I gave a sidelong glance
—I couldn’t look any higher—
at shadowy gray knees,
trousers and skirts and boots
and different pairs of hands
lying under the lamps.
I knew that nothing stranger
had ever happened, that nothing
stranger could ever happen.
Why should I be my aunt,
or me, or anyone?
What similarities—
boots, hands, the family voice
I felt in my throat, or even
the National Geographic
and those awful hanging breasts—
held us all together
or made us all just one?
How—I didn’t know any
word for it—how “unlikely” …
How had I come to be here,
like them, and overhear
a cry of pain that could have
got loud and worse but hadn’t?
The waiting room was bright
and too hot. It was sliding
beneath a big black wave,
another, and another.
Then I was back in it.
The War was on. Outside,
in Worcester, Massachusetts,
were night and slush and cold,
and it was still the fifth
of February, 1918.
One Art1
The art of losing isn’t hard to master;
so many things seem filled with the intent
to be lost that their loss is no disaster.

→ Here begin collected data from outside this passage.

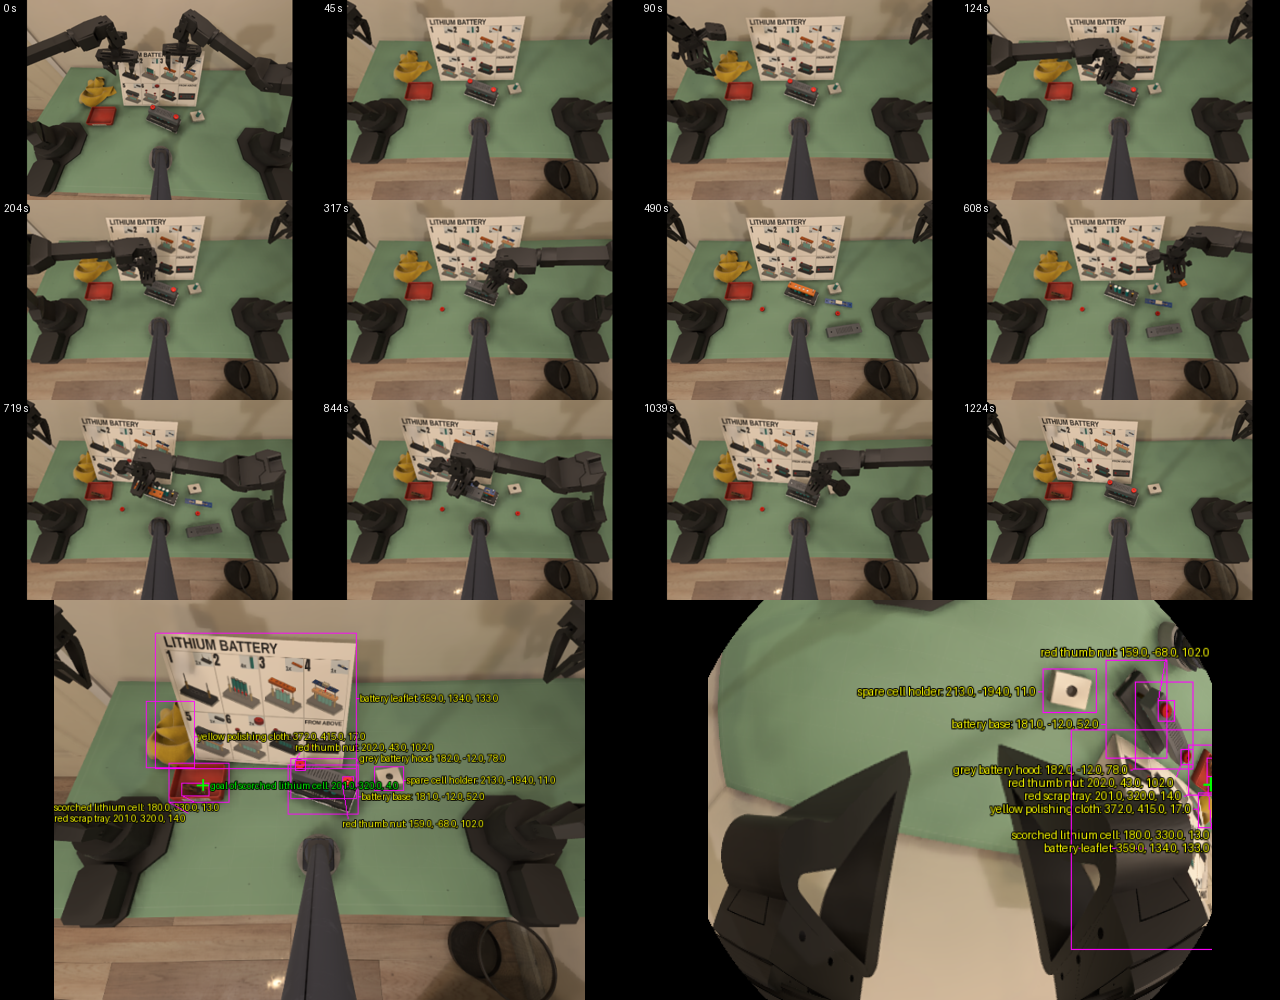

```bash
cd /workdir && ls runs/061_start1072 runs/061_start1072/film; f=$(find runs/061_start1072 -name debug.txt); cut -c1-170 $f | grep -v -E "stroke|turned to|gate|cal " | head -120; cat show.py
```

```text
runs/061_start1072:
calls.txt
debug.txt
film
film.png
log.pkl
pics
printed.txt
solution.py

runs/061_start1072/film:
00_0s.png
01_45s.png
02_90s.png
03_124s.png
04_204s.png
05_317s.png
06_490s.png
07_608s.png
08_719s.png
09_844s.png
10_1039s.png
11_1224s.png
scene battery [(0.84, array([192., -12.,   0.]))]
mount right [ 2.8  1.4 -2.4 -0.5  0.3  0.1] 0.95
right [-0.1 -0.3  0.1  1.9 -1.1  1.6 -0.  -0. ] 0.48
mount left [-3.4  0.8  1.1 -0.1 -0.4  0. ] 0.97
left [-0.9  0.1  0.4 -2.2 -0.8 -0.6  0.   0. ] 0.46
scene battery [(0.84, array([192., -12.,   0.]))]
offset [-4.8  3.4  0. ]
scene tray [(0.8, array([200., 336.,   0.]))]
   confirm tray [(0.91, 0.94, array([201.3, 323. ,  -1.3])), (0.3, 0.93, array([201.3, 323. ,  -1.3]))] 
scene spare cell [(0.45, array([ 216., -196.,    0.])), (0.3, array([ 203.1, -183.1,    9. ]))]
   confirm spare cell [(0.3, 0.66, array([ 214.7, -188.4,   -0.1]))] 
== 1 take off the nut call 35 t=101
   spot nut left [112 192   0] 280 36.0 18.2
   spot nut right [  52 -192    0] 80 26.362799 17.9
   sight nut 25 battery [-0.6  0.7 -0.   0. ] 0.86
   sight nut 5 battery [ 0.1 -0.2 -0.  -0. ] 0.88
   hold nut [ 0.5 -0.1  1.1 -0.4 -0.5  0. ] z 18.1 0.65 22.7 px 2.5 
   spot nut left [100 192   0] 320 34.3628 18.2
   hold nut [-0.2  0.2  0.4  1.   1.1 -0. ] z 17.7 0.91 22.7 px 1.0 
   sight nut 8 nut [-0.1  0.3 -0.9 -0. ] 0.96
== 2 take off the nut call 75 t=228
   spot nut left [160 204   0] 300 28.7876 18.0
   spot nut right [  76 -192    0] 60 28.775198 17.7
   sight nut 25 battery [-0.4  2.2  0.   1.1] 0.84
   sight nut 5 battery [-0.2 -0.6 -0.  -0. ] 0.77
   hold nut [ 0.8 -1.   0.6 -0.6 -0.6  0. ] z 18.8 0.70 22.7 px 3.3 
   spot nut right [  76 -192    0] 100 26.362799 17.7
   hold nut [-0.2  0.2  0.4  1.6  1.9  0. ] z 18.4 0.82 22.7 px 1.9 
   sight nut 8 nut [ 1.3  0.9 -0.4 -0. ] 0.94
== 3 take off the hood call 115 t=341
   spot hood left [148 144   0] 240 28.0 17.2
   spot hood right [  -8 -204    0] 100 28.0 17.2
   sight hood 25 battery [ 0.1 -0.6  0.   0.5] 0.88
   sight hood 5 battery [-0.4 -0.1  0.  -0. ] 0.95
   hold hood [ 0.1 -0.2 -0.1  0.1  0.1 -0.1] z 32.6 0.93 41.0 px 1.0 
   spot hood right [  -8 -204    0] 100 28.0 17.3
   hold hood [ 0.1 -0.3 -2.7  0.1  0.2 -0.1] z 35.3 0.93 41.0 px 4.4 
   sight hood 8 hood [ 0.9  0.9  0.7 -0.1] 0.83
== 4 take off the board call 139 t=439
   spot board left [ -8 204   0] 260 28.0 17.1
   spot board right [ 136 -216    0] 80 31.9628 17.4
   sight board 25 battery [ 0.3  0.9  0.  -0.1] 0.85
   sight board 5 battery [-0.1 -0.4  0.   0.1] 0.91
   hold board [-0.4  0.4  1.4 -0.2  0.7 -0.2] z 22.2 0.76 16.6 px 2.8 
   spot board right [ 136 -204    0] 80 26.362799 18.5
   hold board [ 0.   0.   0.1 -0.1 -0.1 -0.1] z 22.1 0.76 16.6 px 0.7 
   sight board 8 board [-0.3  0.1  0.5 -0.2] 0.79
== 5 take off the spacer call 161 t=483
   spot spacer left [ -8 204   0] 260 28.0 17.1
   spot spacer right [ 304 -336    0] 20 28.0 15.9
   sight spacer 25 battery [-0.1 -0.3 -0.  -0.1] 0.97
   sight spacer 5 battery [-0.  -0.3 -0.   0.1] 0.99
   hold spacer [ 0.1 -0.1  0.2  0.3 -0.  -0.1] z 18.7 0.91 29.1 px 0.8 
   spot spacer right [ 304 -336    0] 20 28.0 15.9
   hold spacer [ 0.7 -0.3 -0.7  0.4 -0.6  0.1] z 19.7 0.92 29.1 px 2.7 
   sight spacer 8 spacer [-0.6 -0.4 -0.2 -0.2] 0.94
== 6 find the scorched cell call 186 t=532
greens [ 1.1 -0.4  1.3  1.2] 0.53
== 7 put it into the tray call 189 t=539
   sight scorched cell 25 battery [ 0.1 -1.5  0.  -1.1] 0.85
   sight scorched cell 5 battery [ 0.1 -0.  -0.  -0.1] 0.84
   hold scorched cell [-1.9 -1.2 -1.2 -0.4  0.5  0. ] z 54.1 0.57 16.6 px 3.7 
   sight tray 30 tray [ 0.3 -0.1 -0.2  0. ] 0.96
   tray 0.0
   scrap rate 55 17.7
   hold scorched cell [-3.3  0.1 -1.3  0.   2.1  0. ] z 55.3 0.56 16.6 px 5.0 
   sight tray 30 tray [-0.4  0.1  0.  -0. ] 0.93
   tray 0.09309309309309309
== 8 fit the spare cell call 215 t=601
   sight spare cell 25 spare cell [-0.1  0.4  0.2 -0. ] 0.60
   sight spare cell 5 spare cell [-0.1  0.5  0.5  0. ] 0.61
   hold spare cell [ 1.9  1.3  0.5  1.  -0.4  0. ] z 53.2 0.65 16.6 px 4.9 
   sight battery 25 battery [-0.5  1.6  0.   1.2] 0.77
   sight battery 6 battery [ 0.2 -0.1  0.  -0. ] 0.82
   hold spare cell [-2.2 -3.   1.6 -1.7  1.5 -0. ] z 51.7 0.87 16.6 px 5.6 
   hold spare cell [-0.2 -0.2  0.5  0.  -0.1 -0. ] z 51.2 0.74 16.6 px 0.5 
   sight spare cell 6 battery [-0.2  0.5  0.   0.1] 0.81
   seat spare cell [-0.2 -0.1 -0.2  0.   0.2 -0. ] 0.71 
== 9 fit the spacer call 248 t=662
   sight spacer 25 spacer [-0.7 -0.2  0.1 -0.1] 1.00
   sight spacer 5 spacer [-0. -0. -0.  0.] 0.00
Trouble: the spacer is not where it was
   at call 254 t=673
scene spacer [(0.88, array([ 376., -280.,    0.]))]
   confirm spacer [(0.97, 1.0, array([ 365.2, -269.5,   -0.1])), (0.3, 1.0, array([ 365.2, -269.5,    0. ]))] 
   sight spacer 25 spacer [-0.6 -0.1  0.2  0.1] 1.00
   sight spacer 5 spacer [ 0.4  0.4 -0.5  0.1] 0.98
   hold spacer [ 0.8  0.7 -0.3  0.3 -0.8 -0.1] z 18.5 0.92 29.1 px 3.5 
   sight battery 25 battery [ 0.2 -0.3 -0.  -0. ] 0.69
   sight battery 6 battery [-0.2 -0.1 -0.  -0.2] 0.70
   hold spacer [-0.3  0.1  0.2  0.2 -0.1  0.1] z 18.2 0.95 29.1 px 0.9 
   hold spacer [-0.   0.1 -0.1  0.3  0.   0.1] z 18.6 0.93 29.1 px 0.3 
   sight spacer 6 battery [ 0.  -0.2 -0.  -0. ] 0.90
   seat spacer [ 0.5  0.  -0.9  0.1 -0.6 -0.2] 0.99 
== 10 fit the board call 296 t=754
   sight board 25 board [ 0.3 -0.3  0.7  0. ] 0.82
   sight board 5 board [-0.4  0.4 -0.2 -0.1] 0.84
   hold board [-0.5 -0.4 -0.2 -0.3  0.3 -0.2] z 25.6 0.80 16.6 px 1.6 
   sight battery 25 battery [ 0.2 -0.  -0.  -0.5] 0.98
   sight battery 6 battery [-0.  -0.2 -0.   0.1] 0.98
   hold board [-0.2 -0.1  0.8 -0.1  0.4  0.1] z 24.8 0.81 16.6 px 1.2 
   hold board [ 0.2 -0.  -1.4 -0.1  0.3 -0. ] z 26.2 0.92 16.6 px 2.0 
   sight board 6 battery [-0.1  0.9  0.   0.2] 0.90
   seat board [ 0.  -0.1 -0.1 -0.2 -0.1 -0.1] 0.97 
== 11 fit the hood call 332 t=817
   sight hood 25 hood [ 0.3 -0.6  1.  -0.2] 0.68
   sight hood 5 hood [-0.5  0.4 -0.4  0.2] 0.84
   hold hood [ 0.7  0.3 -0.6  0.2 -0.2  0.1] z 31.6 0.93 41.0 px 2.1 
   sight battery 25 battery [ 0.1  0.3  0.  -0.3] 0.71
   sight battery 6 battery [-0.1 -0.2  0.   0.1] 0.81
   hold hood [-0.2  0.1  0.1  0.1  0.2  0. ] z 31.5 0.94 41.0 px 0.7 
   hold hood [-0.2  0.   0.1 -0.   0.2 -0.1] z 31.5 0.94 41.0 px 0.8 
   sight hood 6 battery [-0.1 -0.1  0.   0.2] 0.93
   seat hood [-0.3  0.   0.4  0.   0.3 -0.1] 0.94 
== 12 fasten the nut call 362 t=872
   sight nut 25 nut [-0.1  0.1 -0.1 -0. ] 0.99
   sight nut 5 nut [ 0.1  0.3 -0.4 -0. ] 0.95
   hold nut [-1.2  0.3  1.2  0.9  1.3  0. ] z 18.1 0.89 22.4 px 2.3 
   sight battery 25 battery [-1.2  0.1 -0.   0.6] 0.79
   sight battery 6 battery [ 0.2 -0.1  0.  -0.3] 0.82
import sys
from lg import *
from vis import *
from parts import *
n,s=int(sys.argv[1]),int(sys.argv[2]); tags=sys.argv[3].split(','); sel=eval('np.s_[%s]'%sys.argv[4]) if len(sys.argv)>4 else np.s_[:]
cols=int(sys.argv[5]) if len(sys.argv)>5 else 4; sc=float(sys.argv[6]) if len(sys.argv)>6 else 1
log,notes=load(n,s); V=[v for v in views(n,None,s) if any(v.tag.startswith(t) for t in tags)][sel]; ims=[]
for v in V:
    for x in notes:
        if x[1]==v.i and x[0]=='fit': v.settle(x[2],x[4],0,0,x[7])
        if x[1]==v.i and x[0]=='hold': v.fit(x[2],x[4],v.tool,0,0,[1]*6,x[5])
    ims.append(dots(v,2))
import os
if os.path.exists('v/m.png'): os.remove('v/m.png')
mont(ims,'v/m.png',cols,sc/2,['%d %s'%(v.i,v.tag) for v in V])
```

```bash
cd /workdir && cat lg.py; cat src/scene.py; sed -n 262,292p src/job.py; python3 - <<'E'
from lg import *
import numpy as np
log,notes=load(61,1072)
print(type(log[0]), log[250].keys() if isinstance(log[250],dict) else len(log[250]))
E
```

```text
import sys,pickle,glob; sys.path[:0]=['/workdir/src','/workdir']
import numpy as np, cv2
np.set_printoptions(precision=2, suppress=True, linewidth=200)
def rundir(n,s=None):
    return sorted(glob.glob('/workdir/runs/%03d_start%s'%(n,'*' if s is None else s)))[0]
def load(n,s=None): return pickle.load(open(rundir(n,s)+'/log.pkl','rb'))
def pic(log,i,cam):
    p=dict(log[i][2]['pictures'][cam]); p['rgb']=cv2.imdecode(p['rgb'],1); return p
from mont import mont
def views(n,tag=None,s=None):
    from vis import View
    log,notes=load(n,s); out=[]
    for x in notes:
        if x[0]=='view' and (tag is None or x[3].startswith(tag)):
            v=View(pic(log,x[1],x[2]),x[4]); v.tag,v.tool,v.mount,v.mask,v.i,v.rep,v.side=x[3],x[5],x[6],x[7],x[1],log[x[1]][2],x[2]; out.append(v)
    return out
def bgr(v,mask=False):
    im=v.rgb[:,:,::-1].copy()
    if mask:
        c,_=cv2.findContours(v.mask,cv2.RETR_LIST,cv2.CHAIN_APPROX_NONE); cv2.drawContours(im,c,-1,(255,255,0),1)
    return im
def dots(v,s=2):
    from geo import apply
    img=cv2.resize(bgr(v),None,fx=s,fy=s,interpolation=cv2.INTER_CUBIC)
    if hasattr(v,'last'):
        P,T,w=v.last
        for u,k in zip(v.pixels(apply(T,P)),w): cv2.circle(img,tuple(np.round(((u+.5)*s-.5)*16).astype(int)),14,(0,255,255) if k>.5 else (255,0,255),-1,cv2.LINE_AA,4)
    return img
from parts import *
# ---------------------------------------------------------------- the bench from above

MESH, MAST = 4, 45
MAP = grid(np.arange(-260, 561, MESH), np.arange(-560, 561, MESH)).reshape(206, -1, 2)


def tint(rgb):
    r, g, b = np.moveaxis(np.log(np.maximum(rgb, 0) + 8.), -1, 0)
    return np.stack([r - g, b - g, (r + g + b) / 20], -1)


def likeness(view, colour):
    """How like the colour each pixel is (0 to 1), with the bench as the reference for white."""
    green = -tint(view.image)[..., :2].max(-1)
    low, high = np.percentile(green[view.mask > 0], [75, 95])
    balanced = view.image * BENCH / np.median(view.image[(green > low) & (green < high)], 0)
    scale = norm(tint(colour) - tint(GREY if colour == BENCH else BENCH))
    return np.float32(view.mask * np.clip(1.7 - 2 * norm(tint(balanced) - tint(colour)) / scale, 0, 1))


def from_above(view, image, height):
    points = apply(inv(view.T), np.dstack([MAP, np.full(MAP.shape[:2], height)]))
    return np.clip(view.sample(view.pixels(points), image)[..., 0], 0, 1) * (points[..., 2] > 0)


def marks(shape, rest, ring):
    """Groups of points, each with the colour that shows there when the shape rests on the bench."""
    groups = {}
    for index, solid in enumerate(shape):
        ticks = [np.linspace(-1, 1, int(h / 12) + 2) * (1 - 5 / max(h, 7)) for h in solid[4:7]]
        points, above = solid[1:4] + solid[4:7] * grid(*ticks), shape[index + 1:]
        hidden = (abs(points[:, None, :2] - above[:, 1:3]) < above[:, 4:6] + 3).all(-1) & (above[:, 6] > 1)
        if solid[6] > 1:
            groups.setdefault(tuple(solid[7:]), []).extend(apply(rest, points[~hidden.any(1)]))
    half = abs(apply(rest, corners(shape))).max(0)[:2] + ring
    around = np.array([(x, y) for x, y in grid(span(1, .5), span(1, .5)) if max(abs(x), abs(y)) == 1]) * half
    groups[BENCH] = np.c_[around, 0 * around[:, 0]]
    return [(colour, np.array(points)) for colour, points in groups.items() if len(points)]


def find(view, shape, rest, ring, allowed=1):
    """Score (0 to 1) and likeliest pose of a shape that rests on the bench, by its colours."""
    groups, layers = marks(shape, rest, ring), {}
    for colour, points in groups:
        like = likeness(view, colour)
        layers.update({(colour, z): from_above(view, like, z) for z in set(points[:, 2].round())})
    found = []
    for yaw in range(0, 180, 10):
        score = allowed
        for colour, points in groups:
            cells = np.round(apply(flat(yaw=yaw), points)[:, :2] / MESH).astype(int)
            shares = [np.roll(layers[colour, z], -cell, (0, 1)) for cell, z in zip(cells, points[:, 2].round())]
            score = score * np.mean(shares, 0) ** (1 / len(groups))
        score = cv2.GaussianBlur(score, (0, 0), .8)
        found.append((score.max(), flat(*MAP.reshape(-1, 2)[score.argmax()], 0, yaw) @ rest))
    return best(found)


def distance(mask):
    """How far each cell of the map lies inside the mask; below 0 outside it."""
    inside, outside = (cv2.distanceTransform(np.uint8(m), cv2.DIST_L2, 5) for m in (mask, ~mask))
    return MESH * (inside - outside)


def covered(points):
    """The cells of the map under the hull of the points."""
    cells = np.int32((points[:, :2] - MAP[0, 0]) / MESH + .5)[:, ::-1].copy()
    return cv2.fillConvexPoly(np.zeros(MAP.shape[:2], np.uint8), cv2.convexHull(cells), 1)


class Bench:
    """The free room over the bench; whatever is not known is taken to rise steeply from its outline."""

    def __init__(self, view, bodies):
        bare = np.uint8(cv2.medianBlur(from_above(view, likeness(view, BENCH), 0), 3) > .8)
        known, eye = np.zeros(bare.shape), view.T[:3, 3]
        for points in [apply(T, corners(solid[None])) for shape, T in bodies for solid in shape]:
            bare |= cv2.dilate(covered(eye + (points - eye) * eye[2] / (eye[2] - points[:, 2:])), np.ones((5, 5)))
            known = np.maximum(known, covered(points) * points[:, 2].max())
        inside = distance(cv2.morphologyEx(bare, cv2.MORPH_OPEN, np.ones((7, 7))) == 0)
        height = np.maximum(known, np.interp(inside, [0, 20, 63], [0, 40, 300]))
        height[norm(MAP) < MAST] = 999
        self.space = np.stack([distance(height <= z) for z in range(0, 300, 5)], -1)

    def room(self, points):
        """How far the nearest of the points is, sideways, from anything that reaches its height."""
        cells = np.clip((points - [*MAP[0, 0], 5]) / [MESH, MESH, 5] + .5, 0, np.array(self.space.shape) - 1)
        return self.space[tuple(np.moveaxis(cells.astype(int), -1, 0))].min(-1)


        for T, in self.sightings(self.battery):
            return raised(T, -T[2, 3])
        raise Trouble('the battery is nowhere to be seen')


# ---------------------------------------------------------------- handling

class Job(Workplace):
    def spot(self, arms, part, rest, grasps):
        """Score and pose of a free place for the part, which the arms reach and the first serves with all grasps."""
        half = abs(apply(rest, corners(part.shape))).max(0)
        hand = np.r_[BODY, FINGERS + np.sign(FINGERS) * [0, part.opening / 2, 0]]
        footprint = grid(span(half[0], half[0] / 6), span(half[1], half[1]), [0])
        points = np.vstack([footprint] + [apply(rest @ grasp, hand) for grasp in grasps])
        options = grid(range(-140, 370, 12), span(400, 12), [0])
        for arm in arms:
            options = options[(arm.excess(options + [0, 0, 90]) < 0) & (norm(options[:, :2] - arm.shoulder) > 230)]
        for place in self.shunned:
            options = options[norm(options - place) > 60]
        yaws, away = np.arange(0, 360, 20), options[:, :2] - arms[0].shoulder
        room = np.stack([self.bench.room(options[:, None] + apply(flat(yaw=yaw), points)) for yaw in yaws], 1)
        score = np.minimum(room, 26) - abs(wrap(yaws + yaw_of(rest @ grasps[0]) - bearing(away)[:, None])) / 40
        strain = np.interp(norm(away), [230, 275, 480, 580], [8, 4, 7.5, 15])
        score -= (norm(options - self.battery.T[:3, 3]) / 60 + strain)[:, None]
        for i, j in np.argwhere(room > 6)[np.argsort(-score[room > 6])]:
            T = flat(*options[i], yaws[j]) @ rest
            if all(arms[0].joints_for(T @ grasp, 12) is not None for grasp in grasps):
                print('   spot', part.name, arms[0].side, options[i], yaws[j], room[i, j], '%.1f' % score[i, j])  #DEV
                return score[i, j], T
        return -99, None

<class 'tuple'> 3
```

Lose something every day. Accept the fluster
of lost door keys, the hour badly spent.
The art of losing isn’t hard to master.
Then practice losing farther, losing faster:
places, and names, and where it was you meant
to travel. None of these will bring disaster.
I lost my mother’s watch. And look! my last, or
next-to-last, of three loved houses went.
The art of losing isn’t hard to master.
I lost two cities, lovely ones. And, vaster,
some realms I owned, two rivers, a continent.
I miss them, but it wasn’t a disaster.
—Even losing you (the joking voice, a gesture
I love) I shan’t have lied. It’s evident
the art of losing’s not too hard to master
though it may look like (Write it!) like disaster.
Sestina1
September rain falls on the house.
In the failing light, the old grandmother
si
ts in the kitchen with the child
beside the Little Marvel Stove,
reading the jokes from the almanac,
laughing and talking to hide her tears.
She thinks that her equinoctial tears
and the rain that beats on the roof of the house
were both foretold by the almanac,
but only known to a grandmother.
The iron kettle sings on the stove.
She cuts some bread and says to the child,
it’s time for tea now; but the child
is watching the teakettle’s small hard tears
dance like mad on the hot black stove,
the way the rain must dance on the house.
Tidying up, the old grandmother
hangs up the clever almanac
on its string. Birdlike, the almanac
hovers half open above the child,
hovers above the old grandmother
and her teacup full of dark brown tears.
She shivers and says she thinks the house
feels chilly, and puts more wood in the stove.
It was to be, says the Marvel Stove.
I know what I know, says the almanac.
With crayons the child draws a rigid house
and a winding pathway. Then the child
puts in a man with buttons like tears
and shows it proudly to the grandmother.
But secretly, while the grandmother
busies herself about the stove,
the little moons fall down like tears
from between the pages of the almanac
into the flower bed the child
has carefully placed in the front of the house.
Time to plant tears, says the almanac.
The grandmother sings to the marvelous stove
and the child draws another inscrutable house.
The Armadillo1
for Robert Lowell
This is the time of year
when almost every night
the frail, illegal fire balloons appear.